We are at a moment when it is vitally important to imagine and articulate what makes us human. The steady drumbeat of news about AI, about ever more competent models achieving unprecedented milestones, raises questions about what the role for humans will be in the not-so-distant future. We have seen similar moments before. For hundreds of years, automation has pushed people into new relations with technology, with work, and with each other. And scholars have long come up with different answers to explain the uniquely human contribution: e.g., mental versus manual labor, creativity versus rote work. But today’s technologists are tackling new terrain: the mechanization of human relationship.
Join us as the 2024–25 Cressman Lecturer Allison Pugh gives a talk titled “Re-imagining the Other/Ourselves: Finding the Human in the Age of AI” on Thursday, April 17, 2025 at 4 p.m. in the Knight Library Browsing Room. Based on five years of ethnographic research, Pugh offers a humanistic response to the rise of AI, one that probes the profound meaning of human connection, reckons with the challenges of seeing and being seen, and reimagines what we know of ourselves and others in light of the automation challenge.
Allison Pugh is a professor of Sociology at Johns Hopkins University. She writes about how people forge connections and find meaning and dignity at work and at home. In her latest book The Last Human Job: The Work of Connecting in a Disconnected World (2024), Pugh develops the concept of “connective labor,” the collaborative work of emotional recognition. This includes three key components—empathetic listening, emotion management, and the act of “witnessing,” in which one individual reflects what they have seen and heard. Drawing on years of interview and observational data, Pugh shows how in sectors like education, healthcare, and therapy, this work is increasingly systemized—a process that she argues makes it ripe for eventual mechanization. In the face of teacher shortages and hype around “chatbot therapists,” Pugh makes a case for connective labor’s value to society and the potential consequences for inequality should it become a scarce commodity.

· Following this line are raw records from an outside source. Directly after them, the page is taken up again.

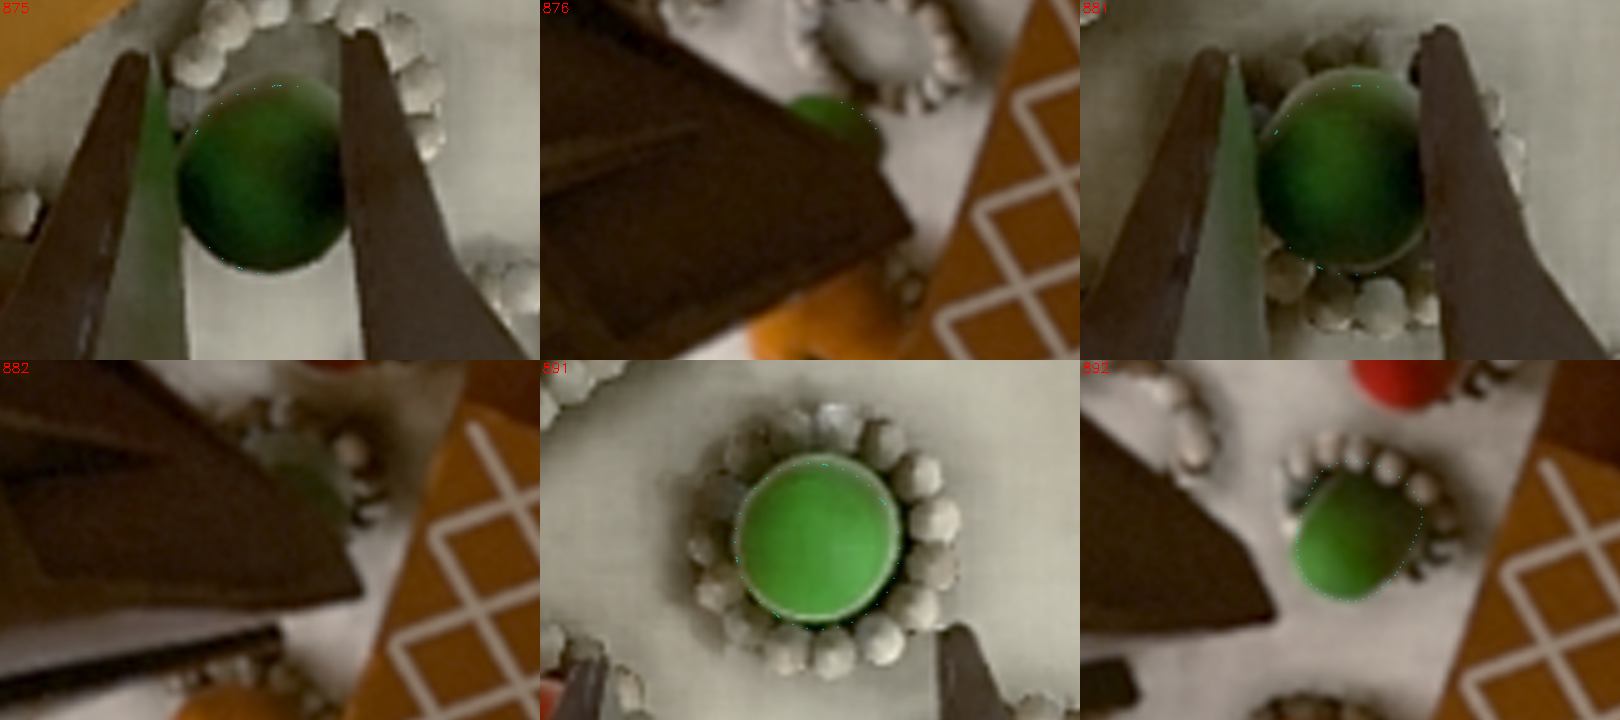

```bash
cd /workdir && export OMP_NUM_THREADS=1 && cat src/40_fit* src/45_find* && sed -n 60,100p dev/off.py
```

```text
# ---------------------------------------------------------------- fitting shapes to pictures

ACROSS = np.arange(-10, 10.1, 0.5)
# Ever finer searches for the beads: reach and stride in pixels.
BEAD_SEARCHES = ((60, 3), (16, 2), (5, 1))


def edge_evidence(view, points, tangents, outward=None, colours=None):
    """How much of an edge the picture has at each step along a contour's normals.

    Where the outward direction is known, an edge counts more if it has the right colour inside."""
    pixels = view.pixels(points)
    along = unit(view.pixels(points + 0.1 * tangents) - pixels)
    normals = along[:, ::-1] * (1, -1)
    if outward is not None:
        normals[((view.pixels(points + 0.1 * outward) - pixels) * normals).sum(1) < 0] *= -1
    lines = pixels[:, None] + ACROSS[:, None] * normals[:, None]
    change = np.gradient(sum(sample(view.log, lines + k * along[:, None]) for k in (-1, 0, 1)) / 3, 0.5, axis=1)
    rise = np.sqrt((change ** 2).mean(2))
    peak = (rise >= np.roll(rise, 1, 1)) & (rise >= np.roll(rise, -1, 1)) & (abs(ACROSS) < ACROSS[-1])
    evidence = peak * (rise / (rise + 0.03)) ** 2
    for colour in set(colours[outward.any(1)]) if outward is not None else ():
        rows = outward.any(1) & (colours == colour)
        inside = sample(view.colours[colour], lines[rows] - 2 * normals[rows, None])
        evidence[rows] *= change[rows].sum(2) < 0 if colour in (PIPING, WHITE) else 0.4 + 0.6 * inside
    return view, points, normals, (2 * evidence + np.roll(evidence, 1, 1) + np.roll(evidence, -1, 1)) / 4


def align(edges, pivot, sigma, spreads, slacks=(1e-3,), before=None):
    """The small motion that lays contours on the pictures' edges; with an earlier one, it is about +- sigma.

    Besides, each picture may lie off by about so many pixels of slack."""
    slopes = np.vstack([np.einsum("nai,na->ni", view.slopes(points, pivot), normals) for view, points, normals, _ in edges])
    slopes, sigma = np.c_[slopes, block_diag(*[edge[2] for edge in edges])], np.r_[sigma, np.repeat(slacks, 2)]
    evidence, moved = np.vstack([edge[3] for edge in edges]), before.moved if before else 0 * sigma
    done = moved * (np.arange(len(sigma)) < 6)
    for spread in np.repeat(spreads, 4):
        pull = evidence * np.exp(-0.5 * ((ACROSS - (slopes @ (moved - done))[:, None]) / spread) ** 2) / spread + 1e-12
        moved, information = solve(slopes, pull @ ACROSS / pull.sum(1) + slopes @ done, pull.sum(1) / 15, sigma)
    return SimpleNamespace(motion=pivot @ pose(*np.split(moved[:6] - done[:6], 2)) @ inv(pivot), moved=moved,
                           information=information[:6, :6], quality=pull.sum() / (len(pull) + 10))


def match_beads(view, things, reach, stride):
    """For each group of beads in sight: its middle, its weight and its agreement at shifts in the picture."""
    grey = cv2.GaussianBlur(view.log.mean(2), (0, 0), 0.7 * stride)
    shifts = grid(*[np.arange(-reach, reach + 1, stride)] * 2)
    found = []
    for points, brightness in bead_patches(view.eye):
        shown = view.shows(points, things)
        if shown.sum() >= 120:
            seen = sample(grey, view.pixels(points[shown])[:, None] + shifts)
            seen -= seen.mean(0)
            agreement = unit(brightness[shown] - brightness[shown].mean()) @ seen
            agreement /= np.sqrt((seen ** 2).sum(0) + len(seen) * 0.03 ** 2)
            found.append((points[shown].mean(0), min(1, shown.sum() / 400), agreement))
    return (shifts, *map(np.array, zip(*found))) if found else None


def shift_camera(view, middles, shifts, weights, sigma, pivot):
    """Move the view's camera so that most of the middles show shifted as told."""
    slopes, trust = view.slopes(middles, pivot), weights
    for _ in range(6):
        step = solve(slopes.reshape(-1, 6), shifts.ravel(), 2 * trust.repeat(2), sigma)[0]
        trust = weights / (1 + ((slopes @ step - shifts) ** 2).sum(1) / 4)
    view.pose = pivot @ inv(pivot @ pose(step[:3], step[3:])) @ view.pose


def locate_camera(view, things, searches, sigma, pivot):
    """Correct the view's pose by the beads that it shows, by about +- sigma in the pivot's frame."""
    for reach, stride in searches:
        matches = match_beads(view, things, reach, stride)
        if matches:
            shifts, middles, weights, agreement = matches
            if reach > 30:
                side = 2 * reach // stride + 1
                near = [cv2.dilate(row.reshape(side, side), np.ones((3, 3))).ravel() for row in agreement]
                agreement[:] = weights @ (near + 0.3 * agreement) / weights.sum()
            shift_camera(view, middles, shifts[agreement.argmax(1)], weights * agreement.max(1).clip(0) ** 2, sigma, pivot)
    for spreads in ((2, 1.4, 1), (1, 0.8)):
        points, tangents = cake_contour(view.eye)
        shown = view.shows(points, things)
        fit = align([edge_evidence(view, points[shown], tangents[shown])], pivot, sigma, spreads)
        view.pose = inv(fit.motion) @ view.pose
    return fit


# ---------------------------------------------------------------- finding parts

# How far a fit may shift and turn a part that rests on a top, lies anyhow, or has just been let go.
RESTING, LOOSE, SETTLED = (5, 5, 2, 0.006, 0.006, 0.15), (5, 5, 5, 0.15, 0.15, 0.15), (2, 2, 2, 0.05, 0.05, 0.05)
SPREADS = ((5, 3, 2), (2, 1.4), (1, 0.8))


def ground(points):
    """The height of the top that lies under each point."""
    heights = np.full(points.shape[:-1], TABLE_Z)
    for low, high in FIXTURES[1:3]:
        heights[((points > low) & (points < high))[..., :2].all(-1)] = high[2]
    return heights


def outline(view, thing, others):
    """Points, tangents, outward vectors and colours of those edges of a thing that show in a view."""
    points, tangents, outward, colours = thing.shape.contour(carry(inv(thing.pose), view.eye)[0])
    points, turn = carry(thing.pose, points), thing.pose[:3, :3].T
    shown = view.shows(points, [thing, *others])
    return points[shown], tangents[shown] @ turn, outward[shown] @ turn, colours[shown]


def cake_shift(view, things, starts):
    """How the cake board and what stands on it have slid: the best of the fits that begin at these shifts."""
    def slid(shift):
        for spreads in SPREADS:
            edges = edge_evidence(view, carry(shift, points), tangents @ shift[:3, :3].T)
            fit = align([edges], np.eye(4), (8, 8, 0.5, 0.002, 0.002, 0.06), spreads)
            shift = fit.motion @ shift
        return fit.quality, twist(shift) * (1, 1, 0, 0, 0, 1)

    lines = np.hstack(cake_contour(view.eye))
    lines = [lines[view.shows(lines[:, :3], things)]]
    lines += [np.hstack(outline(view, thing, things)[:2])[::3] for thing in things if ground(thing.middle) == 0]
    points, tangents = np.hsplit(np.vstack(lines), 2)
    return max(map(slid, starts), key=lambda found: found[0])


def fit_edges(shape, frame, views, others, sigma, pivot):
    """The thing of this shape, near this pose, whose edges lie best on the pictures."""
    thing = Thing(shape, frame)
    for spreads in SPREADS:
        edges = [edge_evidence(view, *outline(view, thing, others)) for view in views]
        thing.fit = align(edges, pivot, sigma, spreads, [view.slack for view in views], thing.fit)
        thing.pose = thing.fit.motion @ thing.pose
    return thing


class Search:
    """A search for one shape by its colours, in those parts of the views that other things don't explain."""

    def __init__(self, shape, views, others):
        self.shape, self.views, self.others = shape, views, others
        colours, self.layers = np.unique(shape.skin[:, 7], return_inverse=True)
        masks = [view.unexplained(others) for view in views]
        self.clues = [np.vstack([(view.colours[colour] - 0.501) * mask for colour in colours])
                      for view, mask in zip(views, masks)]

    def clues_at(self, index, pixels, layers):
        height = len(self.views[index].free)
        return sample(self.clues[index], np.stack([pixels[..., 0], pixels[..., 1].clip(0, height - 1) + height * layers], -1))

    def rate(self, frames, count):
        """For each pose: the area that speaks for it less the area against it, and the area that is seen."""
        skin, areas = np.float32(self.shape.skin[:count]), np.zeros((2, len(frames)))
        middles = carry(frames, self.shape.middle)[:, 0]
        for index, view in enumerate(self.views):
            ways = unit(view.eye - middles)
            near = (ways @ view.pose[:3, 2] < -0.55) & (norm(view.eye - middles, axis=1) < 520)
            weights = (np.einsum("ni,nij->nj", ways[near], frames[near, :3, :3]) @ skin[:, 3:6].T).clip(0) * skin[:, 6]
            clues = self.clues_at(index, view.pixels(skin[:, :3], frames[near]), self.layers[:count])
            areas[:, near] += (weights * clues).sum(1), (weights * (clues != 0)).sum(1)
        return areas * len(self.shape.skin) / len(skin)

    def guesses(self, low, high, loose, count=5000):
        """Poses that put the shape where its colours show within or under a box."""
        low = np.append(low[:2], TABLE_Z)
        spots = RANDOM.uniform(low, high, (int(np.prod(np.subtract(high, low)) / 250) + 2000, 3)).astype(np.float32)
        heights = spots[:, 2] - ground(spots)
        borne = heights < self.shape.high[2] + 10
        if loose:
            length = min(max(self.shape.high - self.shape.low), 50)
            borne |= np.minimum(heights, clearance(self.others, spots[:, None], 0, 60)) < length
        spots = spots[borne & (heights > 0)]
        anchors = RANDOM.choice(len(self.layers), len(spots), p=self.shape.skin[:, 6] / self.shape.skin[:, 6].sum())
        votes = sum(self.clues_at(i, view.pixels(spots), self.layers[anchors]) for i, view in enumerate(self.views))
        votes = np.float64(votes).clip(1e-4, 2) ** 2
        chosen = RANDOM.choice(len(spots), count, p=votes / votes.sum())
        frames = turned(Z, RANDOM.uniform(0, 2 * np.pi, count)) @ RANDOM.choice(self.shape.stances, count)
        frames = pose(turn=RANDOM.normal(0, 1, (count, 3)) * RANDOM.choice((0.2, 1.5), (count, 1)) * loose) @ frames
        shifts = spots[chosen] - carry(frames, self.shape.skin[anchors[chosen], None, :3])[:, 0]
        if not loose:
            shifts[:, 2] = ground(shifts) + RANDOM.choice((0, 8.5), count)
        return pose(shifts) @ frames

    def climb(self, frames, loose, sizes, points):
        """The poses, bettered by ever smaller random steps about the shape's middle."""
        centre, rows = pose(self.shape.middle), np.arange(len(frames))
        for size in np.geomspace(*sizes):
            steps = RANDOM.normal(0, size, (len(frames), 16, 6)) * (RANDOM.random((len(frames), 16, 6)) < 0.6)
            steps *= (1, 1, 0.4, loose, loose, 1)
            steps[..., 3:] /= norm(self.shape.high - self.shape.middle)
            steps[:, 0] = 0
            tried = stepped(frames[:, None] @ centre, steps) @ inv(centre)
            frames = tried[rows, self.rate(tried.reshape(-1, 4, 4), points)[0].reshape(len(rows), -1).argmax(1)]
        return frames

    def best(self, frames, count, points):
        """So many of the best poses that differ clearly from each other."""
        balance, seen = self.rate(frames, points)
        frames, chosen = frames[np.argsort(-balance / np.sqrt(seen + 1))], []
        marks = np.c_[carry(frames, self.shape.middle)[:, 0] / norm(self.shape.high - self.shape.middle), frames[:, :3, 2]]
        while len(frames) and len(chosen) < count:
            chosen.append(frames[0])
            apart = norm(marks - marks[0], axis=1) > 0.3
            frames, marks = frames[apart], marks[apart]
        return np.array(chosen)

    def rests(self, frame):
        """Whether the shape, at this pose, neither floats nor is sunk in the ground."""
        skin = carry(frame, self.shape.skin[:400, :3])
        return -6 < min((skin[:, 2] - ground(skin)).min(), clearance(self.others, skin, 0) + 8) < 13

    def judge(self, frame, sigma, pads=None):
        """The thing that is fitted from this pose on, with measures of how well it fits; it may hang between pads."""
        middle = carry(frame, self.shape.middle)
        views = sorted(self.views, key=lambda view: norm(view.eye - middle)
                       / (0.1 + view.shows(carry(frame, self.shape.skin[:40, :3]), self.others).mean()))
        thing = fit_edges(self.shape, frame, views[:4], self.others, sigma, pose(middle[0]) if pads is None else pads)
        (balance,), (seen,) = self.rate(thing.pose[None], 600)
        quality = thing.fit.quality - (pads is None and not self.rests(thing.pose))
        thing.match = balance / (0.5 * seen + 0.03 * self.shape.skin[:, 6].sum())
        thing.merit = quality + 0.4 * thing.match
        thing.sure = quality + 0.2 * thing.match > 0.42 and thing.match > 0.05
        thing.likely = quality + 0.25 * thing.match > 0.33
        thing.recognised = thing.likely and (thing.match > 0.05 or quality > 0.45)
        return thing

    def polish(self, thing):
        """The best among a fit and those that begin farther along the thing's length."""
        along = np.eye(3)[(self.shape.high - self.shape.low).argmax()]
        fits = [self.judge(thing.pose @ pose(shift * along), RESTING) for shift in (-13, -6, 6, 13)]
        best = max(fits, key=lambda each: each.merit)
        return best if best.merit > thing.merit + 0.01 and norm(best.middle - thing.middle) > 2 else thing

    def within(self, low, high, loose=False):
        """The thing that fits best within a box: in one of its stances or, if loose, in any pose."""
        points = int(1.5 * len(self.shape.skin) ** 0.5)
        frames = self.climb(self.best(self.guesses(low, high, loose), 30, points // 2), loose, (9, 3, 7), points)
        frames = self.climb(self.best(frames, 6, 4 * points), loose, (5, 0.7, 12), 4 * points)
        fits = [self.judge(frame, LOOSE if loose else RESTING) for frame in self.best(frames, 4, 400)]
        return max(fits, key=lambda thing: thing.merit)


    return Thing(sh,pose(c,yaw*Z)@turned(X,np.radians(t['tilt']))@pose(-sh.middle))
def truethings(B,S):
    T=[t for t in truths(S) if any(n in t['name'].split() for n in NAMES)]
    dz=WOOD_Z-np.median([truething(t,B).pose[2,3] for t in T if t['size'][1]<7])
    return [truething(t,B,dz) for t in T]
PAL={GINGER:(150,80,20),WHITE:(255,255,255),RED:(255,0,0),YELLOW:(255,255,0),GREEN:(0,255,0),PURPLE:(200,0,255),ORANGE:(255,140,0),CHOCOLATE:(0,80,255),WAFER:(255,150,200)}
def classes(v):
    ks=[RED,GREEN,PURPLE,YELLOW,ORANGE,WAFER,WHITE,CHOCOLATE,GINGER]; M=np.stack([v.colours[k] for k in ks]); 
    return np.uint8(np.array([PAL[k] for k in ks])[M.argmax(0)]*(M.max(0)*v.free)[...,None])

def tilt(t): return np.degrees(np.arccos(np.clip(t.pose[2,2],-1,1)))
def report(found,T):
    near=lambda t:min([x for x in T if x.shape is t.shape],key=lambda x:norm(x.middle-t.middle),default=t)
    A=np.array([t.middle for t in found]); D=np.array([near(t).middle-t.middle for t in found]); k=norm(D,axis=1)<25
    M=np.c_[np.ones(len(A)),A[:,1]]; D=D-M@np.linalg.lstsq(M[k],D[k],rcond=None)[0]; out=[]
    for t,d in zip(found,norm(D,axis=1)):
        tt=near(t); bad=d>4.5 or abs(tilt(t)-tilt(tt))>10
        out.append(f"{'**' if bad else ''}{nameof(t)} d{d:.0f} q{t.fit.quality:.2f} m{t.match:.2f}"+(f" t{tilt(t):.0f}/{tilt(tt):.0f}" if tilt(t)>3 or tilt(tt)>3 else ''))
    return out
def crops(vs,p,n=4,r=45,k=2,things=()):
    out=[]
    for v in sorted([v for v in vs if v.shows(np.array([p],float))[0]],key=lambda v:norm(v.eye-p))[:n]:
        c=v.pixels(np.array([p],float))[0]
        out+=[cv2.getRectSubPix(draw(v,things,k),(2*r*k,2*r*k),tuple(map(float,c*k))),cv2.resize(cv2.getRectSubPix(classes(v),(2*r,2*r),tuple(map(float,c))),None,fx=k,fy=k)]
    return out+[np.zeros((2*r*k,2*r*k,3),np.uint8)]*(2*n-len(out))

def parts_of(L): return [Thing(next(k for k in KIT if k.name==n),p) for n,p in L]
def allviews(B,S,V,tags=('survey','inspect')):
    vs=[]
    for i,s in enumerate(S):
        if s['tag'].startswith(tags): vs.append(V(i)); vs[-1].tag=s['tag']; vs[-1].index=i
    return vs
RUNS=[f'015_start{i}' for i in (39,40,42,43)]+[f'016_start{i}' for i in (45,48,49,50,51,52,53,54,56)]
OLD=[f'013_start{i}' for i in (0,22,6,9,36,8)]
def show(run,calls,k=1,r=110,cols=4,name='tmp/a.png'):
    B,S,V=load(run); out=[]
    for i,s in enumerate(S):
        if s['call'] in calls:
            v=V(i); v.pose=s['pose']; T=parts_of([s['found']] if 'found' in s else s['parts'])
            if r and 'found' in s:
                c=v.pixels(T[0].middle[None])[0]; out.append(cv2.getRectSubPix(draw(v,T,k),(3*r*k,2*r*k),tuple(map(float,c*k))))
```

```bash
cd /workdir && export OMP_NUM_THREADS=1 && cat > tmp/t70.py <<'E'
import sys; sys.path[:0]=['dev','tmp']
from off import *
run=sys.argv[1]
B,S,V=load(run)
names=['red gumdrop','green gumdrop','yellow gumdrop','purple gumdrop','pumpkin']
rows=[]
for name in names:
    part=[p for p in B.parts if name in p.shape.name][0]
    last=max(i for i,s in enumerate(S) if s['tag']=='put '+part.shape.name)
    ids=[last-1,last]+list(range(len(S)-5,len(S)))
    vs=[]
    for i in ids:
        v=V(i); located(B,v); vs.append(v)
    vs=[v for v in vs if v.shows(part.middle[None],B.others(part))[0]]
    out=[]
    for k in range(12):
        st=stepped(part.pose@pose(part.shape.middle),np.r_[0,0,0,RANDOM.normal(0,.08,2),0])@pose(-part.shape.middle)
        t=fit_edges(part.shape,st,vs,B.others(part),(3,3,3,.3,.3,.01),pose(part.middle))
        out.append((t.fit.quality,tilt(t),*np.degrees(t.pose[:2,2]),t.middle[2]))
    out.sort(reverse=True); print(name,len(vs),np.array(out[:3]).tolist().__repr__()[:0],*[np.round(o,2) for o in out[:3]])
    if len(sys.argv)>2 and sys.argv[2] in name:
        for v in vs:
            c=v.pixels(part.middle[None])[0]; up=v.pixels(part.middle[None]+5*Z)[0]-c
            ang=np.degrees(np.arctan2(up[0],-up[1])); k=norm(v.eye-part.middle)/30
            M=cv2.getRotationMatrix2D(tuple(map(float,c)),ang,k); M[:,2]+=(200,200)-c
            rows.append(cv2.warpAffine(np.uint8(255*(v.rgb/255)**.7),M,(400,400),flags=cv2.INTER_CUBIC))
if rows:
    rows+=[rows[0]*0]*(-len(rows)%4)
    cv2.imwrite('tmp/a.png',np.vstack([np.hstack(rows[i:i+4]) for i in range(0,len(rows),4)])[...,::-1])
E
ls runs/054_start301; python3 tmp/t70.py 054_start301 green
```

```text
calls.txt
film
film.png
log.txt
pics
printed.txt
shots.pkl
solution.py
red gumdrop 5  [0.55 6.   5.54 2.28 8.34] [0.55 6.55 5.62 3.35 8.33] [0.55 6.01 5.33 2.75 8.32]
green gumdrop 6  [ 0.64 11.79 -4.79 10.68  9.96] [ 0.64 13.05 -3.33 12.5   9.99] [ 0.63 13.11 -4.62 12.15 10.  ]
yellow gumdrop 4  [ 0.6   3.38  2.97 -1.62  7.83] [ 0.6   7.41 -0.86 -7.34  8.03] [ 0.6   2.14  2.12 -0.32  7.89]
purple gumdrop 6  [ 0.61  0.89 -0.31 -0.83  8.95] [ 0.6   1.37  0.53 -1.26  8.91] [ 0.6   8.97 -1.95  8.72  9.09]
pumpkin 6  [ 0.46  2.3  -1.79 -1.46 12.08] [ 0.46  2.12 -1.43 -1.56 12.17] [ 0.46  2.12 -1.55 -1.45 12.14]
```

In addition, Pugh is the author of The Tumbleweed Society: Working and Caring in an Age of Insecurity (2015), Longing and Belonging: Parents, Children, and Consumer Culture (2009), and an edited volume Beyond the Cubicle: Job Insecurity, Intimacy, and the Flexible Self(2016).
Pugh’s talk, part of this year’s “Re-imagine” series, is free and open to the public and will be livestreamed and recorded.